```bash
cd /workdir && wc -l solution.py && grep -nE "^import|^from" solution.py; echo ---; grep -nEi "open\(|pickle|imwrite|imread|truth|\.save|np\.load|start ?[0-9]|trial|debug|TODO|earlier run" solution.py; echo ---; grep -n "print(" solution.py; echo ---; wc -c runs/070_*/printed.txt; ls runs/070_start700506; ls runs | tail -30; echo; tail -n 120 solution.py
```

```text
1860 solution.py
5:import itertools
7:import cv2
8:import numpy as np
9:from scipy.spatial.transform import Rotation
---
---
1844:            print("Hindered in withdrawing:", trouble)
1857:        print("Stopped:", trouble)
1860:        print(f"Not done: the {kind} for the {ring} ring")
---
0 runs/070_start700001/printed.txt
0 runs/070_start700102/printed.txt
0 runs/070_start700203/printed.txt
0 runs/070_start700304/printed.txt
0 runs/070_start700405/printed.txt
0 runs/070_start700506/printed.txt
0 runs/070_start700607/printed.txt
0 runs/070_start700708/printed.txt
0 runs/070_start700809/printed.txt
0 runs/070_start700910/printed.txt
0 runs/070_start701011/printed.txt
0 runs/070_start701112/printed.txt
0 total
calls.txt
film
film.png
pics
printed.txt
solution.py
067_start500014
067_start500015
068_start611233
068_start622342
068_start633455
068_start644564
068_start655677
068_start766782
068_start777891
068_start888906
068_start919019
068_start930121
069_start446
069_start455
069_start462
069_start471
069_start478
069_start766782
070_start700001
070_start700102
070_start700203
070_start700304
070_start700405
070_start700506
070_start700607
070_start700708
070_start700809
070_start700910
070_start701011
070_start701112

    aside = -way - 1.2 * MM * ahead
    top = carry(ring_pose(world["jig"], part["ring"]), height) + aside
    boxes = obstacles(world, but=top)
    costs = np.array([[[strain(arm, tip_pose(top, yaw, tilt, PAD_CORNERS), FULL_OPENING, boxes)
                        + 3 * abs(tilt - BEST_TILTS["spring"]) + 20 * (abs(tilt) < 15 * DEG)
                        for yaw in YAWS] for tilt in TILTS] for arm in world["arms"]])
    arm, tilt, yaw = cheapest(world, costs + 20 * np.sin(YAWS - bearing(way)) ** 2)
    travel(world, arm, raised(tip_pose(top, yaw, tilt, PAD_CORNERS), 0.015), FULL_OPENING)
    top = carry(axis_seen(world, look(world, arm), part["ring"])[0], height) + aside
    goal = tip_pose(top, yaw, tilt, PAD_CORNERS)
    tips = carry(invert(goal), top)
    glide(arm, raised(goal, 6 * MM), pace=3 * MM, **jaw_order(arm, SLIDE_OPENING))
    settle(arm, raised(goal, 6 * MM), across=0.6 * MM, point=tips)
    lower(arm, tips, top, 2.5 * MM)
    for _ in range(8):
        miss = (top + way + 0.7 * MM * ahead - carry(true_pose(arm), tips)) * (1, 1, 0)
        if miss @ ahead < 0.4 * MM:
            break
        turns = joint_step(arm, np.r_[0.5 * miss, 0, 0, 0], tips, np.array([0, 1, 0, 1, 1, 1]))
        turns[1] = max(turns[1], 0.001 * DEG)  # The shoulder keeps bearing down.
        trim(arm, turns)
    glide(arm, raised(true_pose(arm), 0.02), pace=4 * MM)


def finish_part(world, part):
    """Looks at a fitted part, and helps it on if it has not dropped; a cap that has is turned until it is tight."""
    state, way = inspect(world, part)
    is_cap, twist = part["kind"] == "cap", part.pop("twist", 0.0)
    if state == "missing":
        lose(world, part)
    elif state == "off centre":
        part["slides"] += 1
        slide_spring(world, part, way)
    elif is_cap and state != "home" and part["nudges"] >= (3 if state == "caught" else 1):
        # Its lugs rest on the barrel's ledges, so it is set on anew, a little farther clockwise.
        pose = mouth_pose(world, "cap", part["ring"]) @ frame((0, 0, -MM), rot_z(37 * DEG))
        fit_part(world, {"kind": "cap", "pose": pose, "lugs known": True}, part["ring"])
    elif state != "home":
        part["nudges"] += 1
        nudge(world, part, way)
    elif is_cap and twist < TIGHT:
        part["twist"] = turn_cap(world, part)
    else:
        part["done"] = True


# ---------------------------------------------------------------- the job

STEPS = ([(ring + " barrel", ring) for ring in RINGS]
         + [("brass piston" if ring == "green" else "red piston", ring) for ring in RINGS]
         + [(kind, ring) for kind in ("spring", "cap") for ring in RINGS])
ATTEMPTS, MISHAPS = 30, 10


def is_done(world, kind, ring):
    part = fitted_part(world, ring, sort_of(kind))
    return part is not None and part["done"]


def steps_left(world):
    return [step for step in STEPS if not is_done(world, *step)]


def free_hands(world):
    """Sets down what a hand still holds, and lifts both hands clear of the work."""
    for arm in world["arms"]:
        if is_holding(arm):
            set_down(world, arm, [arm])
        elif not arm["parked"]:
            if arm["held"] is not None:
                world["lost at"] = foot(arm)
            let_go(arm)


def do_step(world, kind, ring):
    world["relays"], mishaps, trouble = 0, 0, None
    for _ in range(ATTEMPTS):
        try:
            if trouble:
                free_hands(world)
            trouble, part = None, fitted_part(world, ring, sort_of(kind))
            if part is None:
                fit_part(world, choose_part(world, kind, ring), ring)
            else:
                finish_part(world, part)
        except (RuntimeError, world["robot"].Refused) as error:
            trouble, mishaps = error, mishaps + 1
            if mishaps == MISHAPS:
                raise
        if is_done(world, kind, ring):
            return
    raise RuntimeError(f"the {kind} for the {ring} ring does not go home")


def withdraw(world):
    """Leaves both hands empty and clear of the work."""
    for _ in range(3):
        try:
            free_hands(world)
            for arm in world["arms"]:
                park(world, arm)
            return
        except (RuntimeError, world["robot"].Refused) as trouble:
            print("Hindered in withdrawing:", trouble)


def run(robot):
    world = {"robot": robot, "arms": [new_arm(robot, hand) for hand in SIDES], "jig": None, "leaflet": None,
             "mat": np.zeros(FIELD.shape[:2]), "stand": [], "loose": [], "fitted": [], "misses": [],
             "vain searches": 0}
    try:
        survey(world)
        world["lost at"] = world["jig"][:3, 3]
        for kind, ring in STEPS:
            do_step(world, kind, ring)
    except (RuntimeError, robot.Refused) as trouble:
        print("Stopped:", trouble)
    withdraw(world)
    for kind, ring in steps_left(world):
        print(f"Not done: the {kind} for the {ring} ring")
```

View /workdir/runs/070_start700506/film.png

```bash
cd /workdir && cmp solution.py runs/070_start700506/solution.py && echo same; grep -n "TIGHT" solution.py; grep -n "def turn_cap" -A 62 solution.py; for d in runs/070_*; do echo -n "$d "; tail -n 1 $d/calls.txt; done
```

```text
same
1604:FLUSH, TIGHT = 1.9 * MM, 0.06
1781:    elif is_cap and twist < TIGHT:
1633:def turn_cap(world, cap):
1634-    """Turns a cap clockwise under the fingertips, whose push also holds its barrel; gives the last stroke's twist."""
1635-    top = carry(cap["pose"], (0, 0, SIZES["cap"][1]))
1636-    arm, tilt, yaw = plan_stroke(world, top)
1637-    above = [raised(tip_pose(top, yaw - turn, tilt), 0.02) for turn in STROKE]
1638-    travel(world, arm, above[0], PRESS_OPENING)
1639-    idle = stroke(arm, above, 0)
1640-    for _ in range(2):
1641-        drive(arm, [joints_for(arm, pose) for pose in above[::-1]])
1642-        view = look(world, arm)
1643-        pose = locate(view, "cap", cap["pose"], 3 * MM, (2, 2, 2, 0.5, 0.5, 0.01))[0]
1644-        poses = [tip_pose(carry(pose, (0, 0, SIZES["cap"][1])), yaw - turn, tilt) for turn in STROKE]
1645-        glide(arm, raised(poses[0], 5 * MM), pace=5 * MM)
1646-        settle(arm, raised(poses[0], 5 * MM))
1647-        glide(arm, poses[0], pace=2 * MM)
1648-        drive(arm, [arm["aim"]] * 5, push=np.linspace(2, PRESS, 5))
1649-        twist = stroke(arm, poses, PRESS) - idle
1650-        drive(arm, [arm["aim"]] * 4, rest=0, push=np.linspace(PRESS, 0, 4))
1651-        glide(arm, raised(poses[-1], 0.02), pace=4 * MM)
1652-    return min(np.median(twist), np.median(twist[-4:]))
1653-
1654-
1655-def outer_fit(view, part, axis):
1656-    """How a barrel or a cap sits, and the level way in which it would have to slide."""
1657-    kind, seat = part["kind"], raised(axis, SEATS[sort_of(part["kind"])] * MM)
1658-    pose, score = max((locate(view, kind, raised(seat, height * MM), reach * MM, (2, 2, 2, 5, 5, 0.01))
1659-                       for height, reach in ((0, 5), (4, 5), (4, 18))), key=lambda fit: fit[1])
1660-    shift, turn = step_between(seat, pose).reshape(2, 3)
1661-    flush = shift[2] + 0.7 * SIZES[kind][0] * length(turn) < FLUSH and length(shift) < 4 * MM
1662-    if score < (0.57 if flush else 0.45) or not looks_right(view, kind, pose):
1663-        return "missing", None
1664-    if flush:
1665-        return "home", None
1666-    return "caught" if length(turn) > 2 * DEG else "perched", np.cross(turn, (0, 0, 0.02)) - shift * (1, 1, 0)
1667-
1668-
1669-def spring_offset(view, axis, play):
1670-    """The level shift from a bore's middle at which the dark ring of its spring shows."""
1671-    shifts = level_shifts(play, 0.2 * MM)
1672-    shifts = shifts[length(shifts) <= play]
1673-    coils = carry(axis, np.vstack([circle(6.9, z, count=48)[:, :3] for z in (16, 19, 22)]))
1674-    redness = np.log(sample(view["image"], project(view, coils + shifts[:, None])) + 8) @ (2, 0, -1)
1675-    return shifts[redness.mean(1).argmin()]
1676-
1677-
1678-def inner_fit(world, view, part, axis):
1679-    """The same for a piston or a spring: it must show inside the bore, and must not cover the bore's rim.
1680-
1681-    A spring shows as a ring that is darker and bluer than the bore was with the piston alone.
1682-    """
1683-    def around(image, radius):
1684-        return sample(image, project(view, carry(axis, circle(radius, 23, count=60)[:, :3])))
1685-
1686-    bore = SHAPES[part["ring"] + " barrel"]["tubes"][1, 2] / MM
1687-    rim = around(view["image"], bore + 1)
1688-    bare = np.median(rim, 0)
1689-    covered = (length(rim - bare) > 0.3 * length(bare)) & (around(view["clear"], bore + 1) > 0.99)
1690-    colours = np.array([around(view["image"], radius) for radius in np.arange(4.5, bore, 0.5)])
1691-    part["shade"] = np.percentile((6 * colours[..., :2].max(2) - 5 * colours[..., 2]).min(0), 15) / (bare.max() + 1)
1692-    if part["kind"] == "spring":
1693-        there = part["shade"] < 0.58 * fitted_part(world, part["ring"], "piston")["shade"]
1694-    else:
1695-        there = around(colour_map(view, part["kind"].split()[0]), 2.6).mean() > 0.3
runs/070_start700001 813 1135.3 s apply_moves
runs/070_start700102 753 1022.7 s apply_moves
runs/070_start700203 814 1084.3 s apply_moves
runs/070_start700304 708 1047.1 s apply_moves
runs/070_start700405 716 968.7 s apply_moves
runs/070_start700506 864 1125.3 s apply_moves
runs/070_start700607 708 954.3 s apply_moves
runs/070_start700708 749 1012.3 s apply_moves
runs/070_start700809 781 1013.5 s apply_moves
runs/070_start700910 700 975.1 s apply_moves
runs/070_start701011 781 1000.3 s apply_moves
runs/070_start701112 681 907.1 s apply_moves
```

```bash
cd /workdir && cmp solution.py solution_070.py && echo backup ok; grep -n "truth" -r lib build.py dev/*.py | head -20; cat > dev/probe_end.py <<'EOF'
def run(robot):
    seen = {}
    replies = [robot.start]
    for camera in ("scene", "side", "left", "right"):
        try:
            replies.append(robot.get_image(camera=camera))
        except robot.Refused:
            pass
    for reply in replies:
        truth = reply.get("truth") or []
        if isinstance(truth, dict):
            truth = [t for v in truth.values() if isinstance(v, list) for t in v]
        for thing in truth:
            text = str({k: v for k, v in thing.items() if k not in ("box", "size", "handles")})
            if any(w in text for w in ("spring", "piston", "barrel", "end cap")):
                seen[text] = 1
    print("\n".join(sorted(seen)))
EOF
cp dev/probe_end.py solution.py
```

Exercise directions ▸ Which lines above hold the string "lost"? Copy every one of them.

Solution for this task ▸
                world["lost at"] = foot(arm)
        world["lost at"] = world["jig"][:3, 3]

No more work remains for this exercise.